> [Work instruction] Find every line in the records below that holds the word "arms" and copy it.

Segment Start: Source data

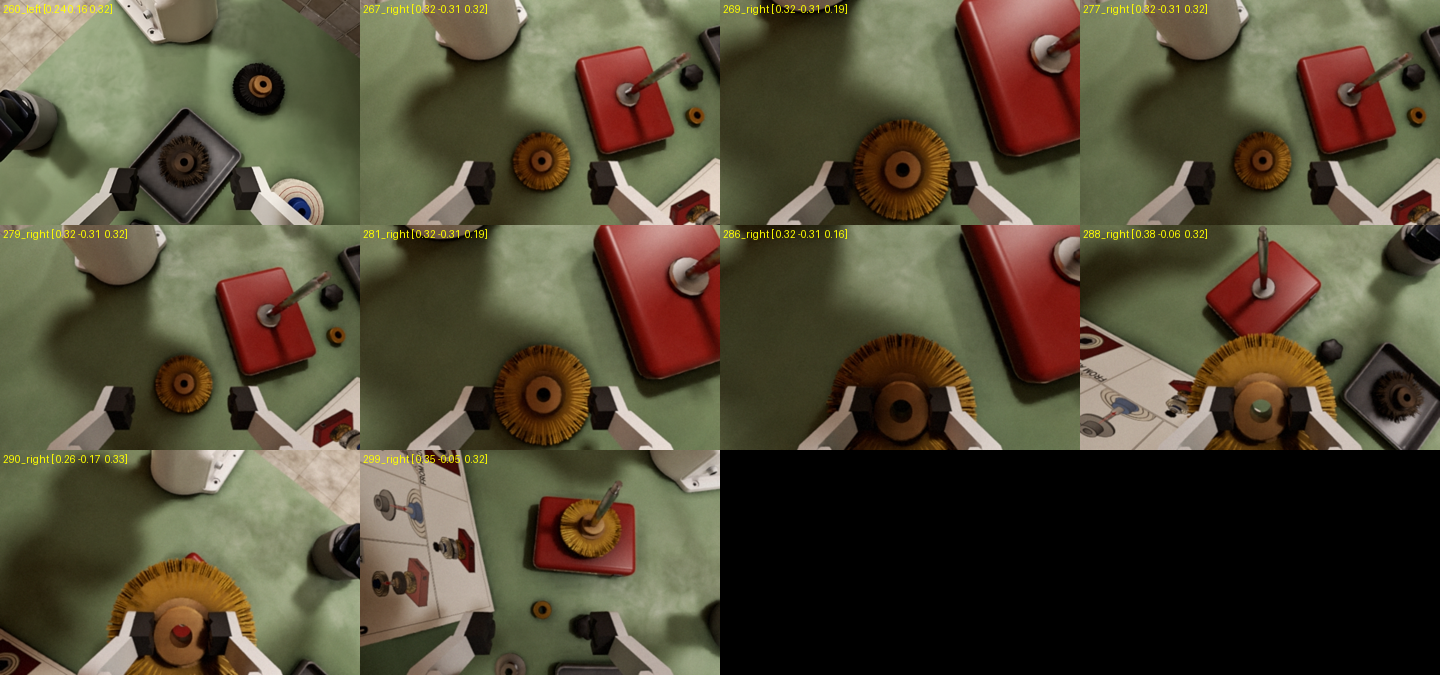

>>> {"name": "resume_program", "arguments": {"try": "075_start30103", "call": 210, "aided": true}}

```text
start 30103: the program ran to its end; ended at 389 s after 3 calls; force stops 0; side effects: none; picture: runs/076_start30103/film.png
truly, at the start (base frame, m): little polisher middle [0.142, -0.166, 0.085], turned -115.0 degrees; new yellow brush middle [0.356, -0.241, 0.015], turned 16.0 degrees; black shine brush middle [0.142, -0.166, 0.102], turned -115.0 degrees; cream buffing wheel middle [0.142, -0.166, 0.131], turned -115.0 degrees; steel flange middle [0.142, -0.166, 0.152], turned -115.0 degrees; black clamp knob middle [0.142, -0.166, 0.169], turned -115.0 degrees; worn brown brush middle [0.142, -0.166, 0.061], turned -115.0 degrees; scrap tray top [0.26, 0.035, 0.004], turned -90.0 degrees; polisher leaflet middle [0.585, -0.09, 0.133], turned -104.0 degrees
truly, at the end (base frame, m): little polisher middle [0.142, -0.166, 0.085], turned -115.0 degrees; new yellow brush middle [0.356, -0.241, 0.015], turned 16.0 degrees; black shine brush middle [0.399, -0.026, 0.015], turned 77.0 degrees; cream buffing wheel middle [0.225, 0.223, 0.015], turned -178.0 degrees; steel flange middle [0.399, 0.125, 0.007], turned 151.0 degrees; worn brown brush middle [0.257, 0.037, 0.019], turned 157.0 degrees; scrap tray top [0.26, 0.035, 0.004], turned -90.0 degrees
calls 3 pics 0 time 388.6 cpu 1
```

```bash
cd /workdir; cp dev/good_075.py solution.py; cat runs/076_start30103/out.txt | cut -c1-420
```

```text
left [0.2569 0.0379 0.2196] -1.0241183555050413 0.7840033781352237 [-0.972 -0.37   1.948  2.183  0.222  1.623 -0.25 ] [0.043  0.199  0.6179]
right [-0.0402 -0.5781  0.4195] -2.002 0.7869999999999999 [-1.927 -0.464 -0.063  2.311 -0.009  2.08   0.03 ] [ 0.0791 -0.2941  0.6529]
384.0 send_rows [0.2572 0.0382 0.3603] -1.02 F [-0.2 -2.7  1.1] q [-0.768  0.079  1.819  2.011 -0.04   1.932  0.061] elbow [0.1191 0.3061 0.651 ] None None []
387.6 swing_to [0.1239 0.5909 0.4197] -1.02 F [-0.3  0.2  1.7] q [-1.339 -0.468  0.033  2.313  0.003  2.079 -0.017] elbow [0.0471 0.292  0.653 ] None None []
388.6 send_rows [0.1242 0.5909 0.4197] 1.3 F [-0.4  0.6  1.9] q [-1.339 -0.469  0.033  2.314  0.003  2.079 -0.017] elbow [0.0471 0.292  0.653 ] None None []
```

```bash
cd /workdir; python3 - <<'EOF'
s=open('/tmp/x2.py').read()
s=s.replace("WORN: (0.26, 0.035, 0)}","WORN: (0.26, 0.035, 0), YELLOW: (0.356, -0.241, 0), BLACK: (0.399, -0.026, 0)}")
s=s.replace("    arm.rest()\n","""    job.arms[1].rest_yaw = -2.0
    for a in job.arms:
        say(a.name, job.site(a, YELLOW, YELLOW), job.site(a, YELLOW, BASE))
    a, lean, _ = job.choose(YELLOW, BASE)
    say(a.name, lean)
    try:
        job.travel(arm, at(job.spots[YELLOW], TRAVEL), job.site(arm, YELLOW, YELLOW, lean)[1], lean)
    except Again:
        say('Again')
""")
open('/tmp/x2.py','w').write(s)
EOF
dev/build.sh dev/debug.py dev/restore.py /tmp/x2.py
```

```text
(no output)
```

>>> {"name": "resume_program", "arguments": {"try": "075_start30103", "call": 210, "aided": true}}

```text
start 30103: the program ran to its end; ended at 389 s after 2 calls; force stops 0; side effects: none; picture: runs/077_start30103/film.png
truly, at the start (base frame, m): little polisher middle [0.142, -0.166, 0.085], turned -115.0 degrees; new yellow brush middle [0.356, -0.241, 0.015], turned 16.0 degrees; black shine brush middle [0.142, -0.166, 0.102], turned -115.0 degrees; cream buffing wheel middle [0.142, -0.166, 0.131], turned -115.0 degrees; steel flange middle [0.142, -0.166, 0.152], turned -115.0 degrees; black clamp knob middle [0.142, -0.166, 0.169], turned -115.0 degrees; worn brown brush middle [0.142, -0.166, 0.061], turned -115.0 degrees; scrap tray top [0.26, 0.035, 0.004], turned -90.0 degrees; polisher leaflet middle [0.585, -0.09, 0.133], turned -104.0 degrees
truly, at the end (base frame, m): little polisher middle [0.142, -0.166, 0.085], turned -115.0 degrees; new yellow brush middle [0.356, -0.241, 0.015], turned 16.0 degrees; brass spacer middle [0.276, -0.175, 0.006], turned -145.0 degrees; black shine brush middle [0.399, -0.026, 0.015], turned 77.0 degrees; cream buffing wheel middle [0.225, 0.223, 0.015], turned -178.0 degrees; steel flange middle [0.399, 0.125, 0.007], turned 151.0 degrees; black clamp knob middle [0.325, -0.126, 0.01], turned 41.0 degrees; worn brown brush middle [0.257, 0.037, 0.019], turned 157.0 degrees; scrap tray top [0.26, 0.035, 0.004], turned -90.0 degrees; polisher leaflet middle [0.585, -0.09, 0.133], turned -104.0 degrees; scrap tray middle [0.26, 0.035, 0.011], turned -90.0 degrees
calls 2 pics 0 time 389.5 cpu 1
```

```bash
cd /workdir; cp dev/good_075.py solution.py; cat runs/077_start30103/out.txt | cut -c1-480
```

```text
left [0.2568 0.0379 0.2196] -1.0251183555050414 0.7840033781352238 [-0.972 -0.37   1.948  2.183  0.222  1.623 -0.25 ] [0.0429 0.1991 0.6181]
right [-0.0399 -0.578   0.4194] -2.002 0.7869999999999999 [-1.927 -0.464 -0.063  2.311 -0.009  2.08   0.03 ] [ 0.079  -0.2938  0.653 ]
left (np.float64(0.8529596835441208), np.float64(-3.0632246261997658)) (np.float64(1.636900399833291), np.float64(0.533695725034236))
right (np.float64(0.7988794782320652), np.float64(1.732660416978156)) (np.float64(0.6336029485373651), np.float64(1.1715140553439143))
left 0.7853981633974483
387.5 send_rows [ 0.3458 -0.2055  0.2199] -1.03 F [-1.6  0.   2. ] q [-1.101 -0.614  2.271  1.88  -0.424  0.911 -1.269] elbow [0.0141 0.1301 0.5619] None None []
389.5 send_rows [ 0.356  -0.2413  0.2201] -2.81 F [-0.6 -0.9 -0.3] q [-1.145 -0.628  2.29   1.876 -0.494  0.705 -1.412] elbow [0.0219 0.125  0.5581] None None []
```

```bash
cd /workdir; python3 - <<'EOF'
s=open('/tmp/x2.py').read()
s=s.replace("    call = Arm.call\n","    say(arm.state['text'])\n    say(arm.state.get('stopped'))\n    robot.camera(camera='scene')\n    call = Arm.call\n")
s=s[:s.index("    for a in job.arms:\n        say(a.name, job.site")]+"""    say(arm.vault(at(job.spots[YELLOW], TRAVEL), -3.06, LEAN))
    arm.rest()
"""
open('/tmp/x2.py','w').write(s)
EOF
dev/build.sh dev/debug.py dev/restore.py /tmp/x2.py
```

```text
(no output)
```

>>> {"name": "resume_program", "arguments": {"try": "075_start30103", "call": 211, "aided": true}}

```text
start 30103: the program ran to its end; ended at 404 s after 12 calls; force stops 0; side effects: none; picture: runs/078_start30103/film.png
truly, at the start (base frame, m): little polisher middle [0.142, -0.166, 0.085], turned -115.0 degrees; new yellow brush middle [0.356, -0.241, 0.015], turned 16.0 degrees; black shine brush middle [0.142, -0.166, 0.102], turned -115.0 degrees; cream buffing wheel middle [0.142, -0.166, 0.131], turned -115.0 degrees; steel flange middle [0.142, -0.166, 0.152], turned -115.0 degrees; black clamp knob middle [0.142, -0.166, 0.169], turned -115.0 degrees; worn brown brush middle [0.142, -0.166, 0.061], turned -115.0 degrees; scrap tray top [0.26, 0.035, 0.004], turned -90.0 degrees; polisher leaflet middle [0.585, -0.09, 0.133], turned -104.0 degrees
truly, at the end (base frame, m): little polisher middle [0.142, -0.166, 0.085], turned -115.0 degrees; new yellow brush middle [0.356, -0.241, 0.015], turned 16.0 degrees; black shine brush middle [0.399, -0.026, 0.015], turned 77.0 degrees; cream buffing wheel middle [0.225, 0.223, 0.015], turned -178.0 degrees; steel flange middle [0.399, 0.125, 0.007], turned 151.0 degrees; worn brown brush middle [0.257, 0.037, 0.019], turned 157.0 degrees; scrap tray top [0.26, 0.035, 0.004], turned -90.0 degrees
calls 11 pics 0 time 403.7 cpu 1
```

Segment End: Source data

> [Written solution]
s=s.replace("    arm.rest()\n","""    job.arms[1].rest_yaw = -2.0
    for a in job.arms:
s=s[:s.index("    for a in job.arms:\n        say(a.name, job.site")]+"""    say(arm.vault(at(job.spots[YELLOW], TRAVEL), -3.06, LEAN))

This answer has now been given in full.